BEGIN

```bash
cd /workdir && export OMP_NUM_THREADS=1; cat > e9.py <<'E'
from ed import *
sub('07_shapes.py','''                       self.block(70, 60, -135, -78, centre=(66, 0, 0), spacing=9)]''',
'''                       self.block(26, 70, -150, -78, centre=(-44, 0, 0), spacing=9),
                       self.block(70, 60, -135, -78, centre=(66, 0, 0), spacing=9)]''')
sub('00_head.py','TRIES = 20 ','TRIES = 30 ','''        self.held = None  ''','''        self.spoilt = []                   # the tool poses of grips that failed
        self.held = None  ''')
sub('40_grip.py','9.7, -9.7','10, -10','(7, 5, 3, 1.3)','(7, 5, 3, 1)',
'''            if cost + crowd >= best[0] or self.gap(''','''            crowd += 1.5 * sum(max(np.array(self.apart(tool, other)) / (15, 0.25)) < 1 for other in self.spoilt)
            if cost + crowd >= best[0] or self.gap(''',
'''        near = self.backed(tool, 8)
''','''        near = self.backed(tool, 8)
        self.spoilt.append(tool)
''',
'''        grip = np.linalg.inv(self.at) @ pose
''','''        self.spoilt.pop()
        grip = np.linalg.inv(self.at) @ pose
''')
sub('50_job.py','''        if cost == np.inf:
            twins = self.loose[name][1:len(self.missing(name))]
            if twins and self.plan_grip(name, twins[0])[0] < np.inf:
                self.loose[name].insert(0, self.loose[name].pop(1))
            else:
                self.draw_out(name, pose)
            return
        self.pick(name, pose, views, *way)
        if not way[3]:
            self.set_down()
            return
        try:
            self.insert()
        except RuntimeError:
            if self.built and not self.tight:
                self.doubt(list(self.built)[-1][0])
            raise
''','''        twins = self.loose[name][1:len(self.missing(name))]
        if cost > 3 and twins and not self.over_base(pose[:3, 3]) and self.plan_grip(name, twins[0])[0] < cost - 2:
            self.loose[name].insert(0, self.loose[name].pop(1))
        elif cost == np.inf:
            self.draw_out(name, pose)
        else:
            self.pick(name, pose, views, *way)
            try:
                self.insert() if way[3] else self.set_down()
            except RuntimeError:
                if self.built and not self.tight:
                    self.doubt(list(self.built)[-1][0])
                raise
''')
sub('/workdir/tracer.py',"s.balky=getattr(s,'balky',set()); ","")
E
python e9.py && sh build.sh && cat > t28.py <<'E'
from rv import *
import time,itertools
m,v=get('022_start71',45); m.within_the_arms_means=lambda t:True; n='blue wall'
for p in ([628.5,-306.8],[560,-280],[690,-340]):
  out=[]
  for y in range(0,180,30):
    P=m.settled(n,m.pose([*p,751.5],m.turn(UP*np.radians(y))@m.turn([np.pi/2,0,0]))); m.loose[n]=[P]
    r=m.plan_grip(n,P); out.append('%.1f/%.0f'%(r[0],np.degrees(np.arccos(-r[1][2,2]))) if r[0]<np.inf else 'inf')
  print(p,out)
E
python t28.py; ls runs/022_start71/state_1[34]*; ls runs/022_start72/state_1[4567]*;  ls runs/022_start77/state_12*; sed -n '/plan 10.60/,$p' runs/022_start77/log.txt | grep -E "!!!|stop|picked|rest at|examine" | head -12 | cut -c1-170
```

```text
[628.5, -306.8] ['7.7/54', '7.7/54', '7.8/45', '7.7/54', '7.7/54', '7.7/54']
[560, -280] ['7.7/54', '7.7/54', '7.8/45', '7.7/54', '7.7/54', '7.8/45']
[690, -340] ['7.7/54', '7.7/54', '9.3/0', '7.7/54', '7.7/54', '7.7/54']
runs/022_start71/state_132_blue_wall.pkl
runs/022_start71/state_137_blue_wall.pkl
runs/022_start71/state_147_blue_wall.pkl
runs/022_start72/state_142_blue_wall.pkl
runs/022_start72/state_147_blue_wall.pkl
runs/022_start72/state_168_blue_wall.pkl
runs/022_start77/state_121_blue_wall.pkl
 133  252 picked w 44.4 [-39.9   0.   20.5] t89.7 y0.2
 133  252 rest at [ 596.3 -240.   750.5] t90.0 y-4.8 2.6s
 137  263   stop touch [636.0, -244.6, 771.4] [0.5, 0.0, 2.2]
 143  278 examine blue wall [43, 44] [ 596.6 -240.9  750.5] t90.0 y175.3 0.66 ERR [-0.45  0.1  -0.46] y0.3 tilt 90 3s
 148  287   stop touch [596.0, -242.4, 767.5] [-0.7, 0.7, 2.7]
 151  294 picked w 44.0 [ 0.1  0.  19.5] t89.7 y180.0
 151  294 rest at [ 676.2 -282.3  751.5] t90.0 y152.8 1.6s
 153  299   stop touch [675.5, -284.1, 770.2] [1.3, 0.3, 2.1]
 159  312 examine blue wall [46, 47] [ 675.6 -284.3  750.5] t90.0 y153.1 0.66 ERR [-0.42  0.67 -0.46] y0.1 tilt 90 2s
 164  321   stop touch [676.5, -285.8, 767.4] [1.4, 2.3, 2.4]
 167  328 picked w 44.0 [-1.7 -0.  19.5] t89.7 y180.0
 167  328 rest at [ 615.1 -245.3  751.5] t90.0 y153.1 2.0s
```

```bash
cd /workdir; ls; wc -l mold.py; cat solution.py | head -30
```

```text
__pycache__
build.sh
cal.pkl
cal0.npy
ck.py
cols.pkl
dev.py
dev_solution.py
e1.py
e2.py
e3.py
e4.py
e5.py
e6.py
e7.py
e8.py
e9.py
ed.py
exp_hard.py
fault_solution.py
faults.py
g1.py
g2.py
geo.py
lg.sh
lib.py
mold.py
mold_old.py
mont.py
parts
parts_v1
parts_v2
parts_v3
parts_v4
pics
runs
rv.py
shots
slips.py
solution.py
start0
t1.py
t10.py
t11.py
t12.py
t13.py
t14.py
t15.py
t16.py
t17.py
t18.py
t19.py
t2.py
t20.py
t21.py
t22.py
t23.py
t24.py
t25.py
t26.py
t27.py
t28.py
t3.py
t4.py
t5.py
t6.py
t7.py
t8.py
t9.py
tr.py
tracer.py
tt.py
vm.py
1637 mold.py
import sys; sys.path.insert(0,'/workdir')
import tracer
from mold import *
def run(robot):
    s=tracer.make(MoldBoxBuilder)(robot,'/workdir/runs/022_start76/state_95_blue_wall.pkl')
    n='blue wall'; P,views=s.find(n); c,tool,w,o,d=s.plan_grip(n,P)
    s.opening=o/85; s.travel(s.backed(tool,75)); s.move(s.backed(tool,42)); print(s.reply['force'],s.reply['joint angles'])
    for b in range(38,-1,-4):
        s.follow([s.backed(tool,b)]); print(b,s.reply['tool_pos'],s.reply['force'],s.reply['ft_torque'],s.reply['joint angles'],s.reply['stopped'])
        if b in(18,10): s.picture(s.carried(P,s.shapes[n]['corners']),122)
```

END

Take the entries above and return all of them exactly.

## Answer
```bash
cd /workdir && export OMP_NUM_THREADS=1; cat > e9.py <<'E'
from ed import *
sub('07_shapes.py','''                       self.block(70, 60, -135, -78, centre=(66, 0, 0), spacing=9)]''',
'''                       self.block(26, 70, -150, -78, centre=(-44, 0, 0), spacing=9),
                       self.block(70, 60, -135, -78, centre=(66, 0, 0), spacing=9)]''')
sub('00_head.py','TRIES = 20 ','TRIES = 30 ','''        self.held = None  ''','''        self.spoilt = []                   # the tool poses of grips that failed
        self.held = None  ''')
sub('40_grip.py','9.7, -9.7','10, -10','(7, 5, 3, 1.3)','(7, 5, 3, 1)',
'''            if cost + crowd >= best[0] or self.gap(''','''            crowd += 1.5 * sum(max(np.array(self.apart(tool, other)) / (15, 0.25)) < 1 for other in self.spoilt)
            if cost + crowd >= best[0] or self.gap(''',
'''        near = self.backed(tool, 8)
''','''        near = self.backed(tool, 8)
        self.spoilt.append(tool)
''',
'''        grip = np.linalg.inv(self.at) @ pose
''','''        self.spoilt.pop()
        grip = np.linalg.inv(self.at) @ pose
''')
sub('50_job.py','''        if cost == np.inf:
            twins = self.loose[name][1:len(self.missing(name))]
            if twins and self.plan_grip(name, twins[0])[0] < np.inf:
                self.loose[name].insert(0, self.loose[name].pop(1))
            else:
                self.draw_out(name, pose)
            return
        self.pick(name, pose, views, *way)
        if not way[3]:
            self.set_down()
            return
        try:
            self.insert()
        except RuntimeError:
            if self.built and not self.tight:
                self.doubt(list(self.built)[-1][0])
            raise
''','''        twins = self.loose[name][1:len(self.missing(name))]
        if cost > 3 and twins and not self.over_base(pose[:3, 3]) and self.plan_grip(name, twins[0])[0] < cost - 2:
            self.loose[name].insert(0, self.loose[name].pop(1))
        elif cost == np.inf:
            self.draw_out(name, pose)
        else:
            self.pick(name, pose, views, *way)
            try:
                self.insert() if way[3] else self.set_down()
            except RuntimeError:
                if self.built and not self.tight:
                    self.doubt(list(self.built)[-1][0])
                raise
''')
sub('/workdir/tracer.py',"s.balky=getattr(s,'balky',set()); ","")
E
python e9.py && sh build.sh && cat > t28.py <<'E'
from rv import *
import time,itertools
m,v=get('022_start71',45); m.within_the_arms_means=lambda t:True; n='blue wall'
for p in ([628.5,-306.8],[560,-280],[690,-340]):
  out=[]
  for y in range(0,180,30):
    P=m.settled(n,m.pose([*p,751.5],m.turn(UP*np.radians(y))@m.turn([np.pi/2,0,0]))); m.loose[n]=[P]
    r=m.plan_grip(n,P); out.append('%.1f/%.0f'%(r[0],np.degrees(np.arccos(-r[1][2,2]))) if r[0]<np.inf else 'inf')
  print(p,out)
E
python t28.py; ls runs/022_start71/state_1[34]*; ls runs/022_start72/state_1[4567]*;  ls runs/022_start77/state_12*; sed -n '/plan 10.60/,$p' runs/022_start77/log.txt | grep -E "!!!|stop|picked|rest at|examine" | head -12 | cut -c1-170
```

```text
[628.5, -306.8] ['7.7/54', '7.7/54', '7.8/45', '7.7/54', '7.7/54', '7.7/54']
[560, -280] ['7.7/54', '7.7/54', '7.8/45', '7.7/54', '7.7/54', '7.8/45']
[690, -340] ['7.7/54', '7.7/54', '9.3/0', '7.7/54', '7.7/54', '7.7/54']
runs/022_start71/state_132_blue_wall.pkl
runs/022_start71/state_137_blue_wall.pkl
runs/022_start71/state_147_blue_wall.pkl
runs/022_start72/state_142_blue_wall.pkl
runs/022_start72/state_147_blue_wall.pkl
runs/022_start72/state_168_blue_wall.pkl
runs/022_start77/state_121_blue_wall.pkl
 133  252 picked w 44.4 [-39.9   0.   20.5] t89.7 y0.2
 133  252 rest at [ 596.3 -240.   750.5] t90.0 y-4.8 2.6s
 137  263   stop touch [636.0, -244.6, 771.4] [0.5, 0.0, 2.2]
 143  278 examine blue wall [43, 44] [ 596.6 -240.9  750.5] t90.0 y175.3 0.66 ERR [-0.45  0.1  -0.46] y0.3 tilt 90 3s
 148  287   stop touch [596.0, -242.4, 767.5] [-0.7, 0.7, 2.7]
 151  294 picked w 44.0 [ 0.1  0.  19.5] t89.7 y180.0
 151  294 rest at [ 676.2 -282.3  751.5] t90.0 y152.8 1.6s
 153  299   stop touch [675.5, -284.1, 770.2] [1.3, 0.3, 2.1]
 159  312 examine blue wall [46, 47] [ 675.6 -284.3  750.5] t90.0 y153.1 0.66 ERR [-0.42  0.67 -0.46] y0.1 tilt 90 2s
 164  321   stop touch [676.5, -285.8, 767.4] [1.4, 2.3, 2.4]
 167  328 picked w 44.0 [-1.7 -0.  19.5] t89.7 y180.0
 167  328 rest at [ 615.1 -245.3  751.5] t90.0 y153.1 2.0s
```

```bash
cd /workdir; ls; wc -l mold.py; cat solution.py | head -30
```

```text
__pycache__
build.sh
cal.pkl
cal0.npy
ck.py
cols.pkl
dev.py
dev_solution.py
e1.py
e2.py
e3.py
e4.py
e5.py
e6.py
e7.py
e8.py
e9.py
ed.py
exp_hard.py
fault_solution.py
faults.py
g1.py
g2.py
geo.py
lg.sh
lib.py
mold.py
mold_old.py
mont.py
parts
parts_v1
parts_v2
parts_v3
parts_v4
pics
runs
rv.py
shots
slips.py
solution.py
start0
t1.py
t10.py
t11.py
t12.py
t13.py
t14.py
t15.py
t16.py
t17.py
t18.py
t19.py
t2.py
t20.py
t21.py
t22.py
t23.py
t24.py
t25.py
t26.py
t27.py
t28.py
t3.py
t4.py
t5.py
t6.py
t7.py
t8.py
t9.py
tr.py
tracer.py
tt.py
vm.py
1637 mold.py
import sys; sys.path.insert(0,'/workdir')
import tracer
from mold import *
def run(robot):
    s=tracer.make(MoldBoxBuilder)(robot,'/workdir/runs/022_start76/state_95_blue_wall.pkl')
    n='blue wall'; P,views=s.find(n); c,tool,w,o,d=s.plan_grip(n,P)
    s.opening=o/85; s.travel(s.backed(tool,75)); s.move(s.backed(tool,42)); print(s.reply['force'],s.reply['joint angles'])
    for b in range(38,-1,-4):
        s.follow([s.backed(tool,b)]); print(b,s.reply['tool_pos'],s.reply['force'],s.reply['ft_torque'],s.reply['joint angles'],s.reply['stopped'])
        if b in(18,10): s.picture(s.carried(P,s.shapes[n]['corners']),122)
```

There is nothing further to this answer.